The slow, directed motion of polymerized MreB was further explored by analyzing the trajectories of each individual molecule in the context of two putative models for the motion of an MreB molecule in an MreB filament: (1) the filaments into which the monomers are incorporated were moving, or (2) the monomers themselves were treadmilling though largely stationary filaments, analogous to the motion of actin. If the motion of polymerized MreB is because of whole-filament movement, then the observation time for the slow-moving single molecules should be limited by the photobleaching time of the EYFP, independent of experiment timescale. In the inset to A, the total emission time of EYFP-MreB before photobleaching under continuous emission was measured, with an average on-time of 4.6 seconds. However, the true irradiation time before photobleaching of the molecules imaged with 9.9-second time lapses, shown in A, was found to be only 0.8 seconds. Most of the fluorescence from the polymerized MreB molecules therefore disappeared before photobleaching occurred, likely as a result of dissociation from the end of a filament and the onset of fast diffusive motion not resolvable with the 100-ms imaging frames. This result indicates that MreB molecules treadmill through filaments with fixed ends.

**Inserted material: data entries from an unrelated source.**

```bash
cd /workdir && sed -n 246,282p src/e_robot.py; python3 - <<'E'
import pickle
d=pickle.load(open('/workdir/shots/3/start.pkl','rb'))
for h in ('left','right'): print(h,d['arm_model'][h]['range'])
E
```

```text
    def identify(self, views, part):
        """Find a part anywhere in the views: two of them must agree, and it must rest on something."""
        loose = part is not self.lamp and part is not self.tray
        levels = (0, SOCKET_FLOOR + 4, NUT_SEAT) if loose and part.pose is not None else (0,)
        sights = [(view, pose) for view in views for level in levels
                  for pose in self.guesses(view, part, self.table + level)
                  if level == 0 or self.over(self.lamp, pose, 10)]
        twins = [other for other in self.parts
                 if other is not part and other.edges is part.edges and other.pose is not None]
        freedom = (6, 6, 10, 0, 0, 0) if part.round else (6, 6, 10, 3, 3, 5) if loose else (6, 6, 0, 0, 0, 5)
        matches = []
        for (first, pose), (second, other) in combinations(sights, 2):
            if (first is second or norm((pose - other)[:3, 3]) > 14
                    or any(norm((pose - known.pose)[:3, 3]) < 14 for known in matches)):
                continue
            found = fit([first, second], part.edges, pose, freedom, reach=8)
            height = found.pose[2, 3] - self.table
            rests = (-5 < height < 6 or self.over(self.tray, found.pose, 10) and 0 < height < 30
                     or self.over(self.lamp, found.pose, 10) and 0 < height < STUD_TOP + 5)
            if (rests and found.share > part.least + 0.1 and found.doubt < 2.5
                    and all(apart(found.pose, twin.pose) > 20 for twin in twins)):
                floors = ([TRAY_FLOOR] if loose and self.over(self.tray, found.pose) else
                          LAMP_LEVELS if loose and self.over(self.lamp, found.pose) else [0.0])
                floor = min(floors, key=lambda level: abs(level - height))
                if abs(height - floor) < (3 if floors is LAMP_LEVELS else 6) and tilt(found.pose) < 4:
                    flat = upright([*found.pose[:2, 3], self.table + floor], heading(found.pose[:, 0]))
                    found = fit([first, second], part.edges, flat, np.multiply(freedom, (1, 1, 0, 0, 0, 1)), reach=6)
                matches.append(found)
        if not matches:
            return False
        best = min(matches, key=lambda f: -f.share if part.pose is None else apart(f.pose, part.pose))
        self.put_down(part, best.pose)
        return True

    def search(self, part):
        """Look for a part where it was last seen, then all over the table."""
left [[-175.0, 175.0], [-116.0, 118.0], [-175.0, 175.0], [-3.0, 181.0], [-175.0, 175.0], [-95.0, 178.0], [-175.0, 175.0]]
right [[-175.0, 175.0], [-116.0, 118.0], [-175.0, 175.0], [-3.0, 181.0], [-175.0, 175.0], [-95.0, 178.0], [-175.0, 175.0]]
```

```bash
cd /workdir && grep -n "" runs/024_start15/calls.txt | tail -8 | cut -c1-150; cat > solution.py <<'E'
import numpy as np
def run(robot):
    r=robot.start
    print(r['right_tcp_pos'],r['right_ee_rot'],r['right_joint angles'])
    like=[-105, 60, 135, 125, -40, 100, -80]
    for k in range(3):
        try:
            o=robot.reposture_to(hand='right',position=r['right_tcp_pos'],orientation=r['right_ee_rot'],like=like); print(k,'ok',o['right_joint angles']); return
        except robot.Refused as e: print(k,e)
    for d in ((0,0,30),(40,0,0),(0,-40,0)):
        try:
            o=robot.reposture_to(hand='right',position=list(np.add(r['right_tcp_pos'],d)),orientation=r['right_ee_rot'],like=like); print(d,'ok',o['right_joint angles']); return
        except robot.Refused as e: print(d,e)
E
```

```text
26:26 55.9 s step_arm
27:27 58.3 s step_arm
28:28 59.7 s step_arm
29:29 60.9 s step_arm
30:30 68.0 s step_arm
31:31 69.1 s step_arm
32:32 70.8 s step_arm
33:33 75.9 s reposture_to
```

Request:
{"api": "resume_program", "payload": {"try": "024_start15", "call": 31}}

Figure 4. Slow movement of MreB molecules through filaments. (A) Distribution of observed true irradiation time of slow-moving MreB molecules with time-lapse imaging (average = 0.8 s) and (inset) average emission time under continuous illumination (average = 4.6 (more ...)
Given that the polymerized MreB molecules showed directed motion, a speed value was extracted from each single-molecule trajectory (B). The average speed was 6.0 ± 0.2 nm/s. From its crystal structure, the length of an MreB monomer is 5.4 nm (van den Ent et al. 2001
); the average speed therefore corresponded to 1.2 monomer additions per second in steady-state fixed MreB filaments. The average length traveled by a polymerized MreB molecule before dissociation, which corresponds to the filament length, was also measured by considering only MreB molecules that became polymerized after the start of imaging and that dissociated before the end of imaging. The MreB filament lengths of 128 trajectories are shown in C, in which the average filament length was 392 ±23 nm—quite small relative to the average cell length of 3.5 µm. A representative subset of these trajectories is plotted on normalized cell shapes in D. Of note, most of the trajectories moved perpendicular to the cell long axis. A smaller number of trajectories were oblique. These nonperpendicular trajectories were characterized as moving toward the swarmer pole (+) or toward the stalked pole (−). No preferred orientation was observed.